A study commissioned by price comparison website uSwitch found that there is now a vogue among the relatively well-off for boasting about how "poor" they are. So skiing holidays are replaced with rented cottages in Dorset. Meals out are substituted with takeaways. Gym memberships with jogging in the park, perhaps followed by lunges holding own-brand baked bean cans. We get the picture. Adopt Marks & Spencer voiceover: "This isn't just poverty – this is middle-class, competitive faux-poverty."
It would appear we've gone from downsizing to what can only be termed as downbragging: "We're really struggling – I can't remember our last Ocado delivery." "Well, this season's Boden catalogue went straight into the bin." Cue the tiniest, squeakiest violins in the world. Let's face it, we're unlikely to see Oxfam launching an appeal on the back of middle-class "suffering" any time soon ("James and Laura don't know if their children can carry on with their clarinet lessons"). But not to worry – these downbragging crazes never last.
Does anyone else recall the "caring 1990s", which were a reaction to the "I don't give a stuff" 1980s? All those earnest types wafting around in vegetable-dyed clothing and being downsize-this and flexi-that? Then something happened (probably the iMac) and the non-materialistic outlook was instantly discarded. I predict this vogue for downbragging will only last as long as people feel they can hold out for an iPad. If Lord Young had kept his mouth shut just a bit longer, he could have survived.

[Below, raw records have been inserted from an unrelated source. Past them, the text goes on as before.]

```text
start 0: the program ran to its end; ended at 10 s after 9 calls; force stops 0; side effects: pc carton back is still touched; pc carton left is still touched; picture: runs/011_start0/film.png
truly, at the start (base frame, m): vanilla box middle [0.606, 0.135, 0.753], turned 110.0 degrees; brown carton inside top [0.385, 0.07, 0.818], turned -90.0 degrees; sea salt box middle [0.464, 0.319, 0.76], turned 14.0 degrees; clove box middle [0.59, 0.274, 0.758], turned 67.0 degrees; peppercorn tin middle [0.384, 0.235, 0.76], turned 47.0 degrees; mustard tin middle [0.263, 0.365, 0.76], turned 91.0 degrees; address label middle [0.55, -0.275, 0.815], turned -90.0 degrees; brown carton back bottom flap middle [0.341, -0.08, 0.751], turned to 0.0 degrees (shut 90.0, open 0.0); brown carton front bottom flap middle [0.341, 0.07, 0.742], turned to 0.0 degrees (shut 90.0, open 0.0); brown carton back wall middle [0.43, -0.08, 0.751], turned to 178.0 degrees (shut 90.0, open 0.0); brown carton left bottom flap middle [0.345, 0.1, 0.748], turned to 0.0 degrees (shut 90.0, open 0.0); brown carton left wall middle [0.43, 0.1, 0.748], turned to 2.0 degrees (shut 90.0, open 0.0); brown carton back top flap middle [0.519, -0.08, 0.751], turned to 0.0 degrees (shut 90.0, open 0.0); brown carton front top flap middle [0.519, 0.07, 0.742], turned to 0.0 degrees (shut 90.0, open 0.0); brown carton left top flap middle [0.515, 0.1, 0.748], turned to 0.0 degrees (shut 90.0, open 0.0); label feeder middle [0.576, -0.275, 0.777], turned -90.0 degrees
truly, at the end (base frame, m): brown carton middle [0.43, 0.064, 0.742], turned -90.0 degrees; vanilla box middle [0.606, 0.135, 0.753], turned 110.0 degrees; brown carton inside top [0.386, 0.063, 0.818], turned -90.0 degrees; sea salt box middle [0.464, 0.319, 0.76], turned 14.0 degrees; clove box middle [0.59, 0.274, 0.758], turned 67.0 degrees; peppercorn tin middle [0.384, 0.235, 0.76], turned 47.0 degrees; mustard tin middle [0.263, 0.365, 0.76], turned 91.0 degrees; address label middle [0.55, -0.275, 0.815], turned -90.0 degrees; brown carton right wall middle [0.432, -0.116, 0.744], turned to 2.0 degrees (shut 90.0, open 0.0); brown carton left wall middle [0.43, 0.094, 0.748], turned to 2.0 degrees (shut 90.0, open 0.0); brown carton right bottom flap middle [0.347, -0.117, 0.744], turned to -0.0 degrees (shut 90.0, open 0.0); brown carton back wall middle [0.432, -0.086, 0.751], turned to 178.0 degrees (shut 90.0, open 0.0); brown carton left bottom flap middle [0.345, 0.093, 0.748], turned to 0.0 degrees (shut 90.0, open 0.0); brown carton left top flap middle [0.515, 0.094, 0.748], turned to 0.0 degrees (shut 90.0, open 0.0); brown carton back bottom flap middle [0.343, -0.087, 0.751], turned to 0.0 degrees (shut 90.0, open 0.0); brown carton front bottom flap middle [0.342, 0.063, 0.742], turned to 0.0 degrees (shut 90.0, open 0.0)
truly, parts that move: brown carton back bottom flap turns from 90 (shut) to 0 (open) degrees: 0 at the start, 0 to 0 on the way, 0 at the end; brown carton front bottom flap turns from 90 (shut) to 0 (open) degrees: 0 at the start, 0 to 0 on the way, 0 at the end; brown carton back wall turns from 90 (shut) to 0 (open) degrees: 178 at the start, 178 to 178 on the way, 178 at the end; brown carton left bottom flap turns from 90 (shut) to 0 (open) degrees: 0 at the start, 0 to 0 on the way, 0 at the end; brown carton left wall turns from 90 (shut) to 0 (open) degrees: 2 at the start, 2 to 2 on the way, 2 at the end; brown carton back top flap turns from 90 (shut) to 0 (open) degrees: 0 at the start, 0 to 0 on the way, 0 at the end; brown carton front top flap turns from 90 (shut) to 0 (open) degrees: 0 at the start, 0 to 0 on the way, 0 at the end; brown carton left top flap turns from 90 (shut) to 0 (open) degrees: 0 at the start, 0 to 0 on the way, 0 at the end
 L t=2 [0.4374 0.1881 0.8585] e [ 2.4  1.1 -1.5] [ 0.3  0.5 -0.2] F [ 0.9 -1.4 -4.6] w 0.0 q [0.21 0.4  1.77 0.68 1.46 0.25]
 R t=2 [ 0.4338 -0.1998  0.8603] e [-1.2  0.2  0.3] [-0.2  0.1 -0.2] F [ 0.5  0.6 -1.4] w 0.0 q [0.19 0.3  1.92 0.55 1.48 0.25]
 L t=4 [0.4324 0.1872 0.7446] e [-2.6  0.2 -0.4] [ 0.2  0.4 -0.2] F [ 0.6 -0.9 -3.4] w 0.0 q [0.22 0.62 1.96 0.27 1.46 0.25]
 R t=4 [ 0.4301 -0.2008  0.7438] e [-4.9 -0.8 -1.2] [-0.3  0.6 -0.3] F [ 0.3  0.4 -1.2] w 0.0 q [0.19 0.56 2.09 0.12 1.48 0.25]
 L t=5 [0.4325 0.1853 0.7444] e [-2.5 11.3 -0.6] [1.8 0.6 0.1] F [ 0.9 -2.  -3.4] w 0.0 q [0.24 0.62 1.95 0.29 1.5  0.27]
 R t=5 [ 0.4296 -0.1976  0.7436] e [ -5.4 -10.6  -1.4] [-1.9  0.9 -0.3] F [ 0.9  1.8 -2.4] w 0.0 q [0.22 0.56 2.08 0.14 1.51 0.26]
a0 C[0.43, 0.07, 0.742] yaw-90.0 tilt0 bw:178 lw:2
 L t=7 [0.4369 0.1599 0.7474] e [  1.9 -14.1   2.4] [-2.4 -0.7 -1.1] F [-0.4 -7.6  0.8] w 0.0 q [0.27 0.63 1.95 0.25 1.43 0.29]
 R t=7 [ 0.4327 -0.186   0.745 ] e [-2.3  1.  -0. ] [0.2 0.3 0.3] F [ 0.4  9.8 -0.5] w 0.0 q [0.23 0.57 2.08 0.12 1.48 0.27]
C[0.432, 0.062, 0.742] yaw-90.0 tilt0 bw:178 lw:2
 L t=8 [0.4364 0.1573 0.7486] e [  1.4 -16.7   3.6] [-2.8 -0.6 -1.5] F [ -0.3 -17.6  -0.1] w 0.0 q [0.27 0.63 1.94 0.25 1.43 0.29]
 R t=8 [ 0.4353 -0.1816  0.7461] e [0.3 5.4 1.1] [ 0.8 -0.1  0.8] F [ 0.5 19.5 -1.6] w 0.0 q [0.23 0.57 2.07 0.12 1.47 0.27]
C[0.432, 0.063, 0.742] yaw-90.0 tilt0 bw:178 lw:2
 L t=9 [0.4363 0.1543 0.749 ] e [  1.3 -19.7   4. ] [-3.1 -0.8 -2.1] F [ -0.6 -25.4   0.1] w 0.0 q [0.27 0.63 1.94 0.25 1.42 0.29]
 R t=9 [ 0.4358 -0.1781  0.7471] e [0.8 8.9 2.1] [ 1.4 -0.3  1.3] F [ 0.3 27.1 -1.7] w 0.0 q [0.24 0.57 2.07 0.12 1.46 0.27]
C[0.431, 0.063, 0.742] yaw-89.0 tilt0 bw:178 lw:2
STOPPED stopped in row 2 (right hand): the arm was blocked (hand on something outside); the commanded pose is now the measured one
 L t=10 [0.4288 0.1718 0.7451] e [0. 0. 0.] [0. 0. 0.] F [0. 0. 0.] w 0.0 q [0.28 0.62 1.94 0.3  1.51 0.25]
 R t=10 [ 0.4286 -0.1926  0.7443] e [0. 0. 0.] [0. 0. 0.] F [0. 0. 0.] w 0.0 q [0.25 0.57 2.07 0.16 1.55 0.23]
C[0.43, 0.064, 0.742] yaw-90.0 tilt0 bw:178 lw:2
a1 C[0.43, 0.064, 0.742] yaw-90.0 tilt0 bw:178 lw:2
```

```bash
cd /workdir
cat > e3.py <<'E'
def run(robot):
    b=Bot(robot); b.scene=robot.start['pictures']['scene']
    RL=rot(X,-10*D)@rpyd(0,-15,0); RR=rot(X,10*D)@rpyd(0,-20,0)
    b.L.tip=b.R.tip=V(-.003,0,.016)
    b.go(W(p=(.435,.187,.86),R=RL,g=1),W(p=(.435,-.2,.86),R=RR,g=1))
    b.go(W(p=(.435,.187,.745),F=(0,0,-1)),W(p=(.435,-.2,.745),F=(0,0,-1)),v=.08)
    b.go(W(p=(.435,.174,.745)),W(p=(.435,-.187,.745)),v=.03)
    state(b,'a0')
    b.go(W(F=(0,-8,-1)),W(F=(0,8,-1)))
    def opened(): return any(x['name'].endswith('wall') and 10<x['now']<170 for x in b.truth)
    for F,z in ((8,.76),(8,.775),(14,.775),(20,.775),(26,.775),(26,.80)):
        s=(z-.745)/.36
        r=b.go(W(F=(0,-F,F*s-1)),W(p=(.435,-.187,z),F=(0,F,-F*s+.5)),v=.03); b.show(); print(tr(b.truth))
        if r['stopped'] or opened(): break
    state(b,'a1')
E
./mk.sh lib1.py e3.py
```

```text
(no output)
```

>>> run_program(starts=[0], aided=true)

Rid me of Gillian's critics – and make it snappy
'Poo doctor" Gillian McKeith is a pain on I'm a Celebrity. Former Happy Mondays frontman Shaun Ryder looks ready to snort her. After her theatrical swooning fit, during a "buried alive" trial, it was hard to work out whether medics were rushing forward with oxygen or an Oscar.
However, if McKeith is vegan, then why is everyone ridiculing her for refusing to eat crocodile penises et al for the bushtucker trials? With vegans, it makes no difference if it is an alligator's eye or a humble chipolata – an animal product is an animal product and they cannot be expected to eat it.
The derision aimed at McKeith reeks of hypocrisy. Someone whose restricted diet derives from religious beliefs would be admired for sticking to their principles – the jungle would resound with PC applause. Yet it's acceptable to mock people who refuse meat through personal choice.
How difficult would it be for the IAC production team to rustle up, if not entirely non-animal-derived, at least meat-free alternatives? Kangaroo poo? Koala snot? Oh, the possibilities! Even Gordon "veggie hater" Ramsay's Pétrus restaurant has a vegetarian menu – what's stopping I'm a Celebrity?